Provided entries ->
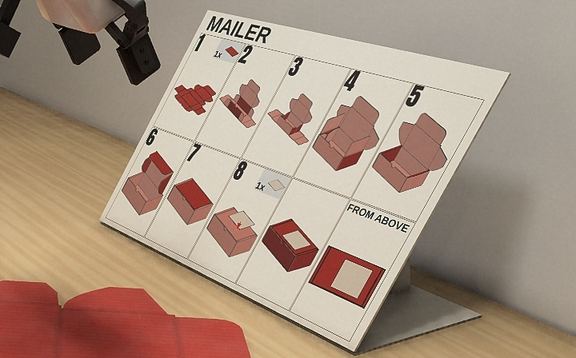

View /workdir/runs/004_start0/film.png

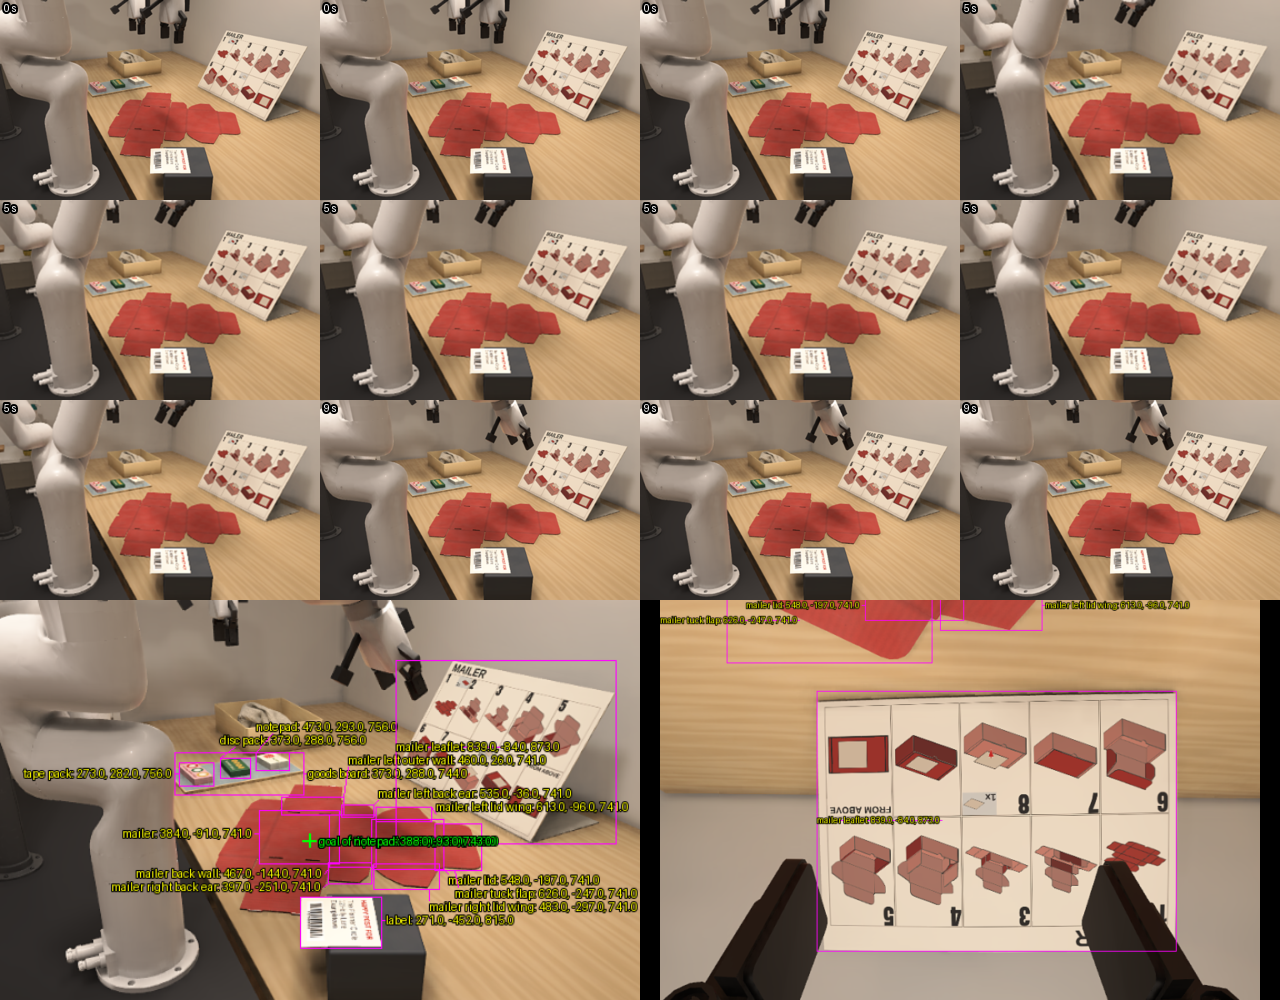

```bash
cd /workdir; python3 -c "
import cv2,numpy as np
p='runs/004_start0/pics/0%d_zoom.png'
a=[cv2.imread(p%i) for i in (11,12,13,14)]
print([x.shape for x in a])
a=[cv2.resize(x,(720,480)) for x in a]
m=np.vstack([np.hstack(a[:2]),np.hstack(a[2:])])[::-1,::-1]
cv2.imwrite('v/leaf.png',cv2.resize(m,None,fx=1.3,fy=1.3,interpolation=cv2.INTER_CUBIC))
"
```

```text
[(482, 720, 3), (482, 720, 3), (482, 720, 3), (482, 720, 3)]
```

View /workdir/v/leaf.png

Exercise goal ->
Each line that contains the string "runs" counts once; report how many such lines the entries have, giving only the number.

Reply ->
2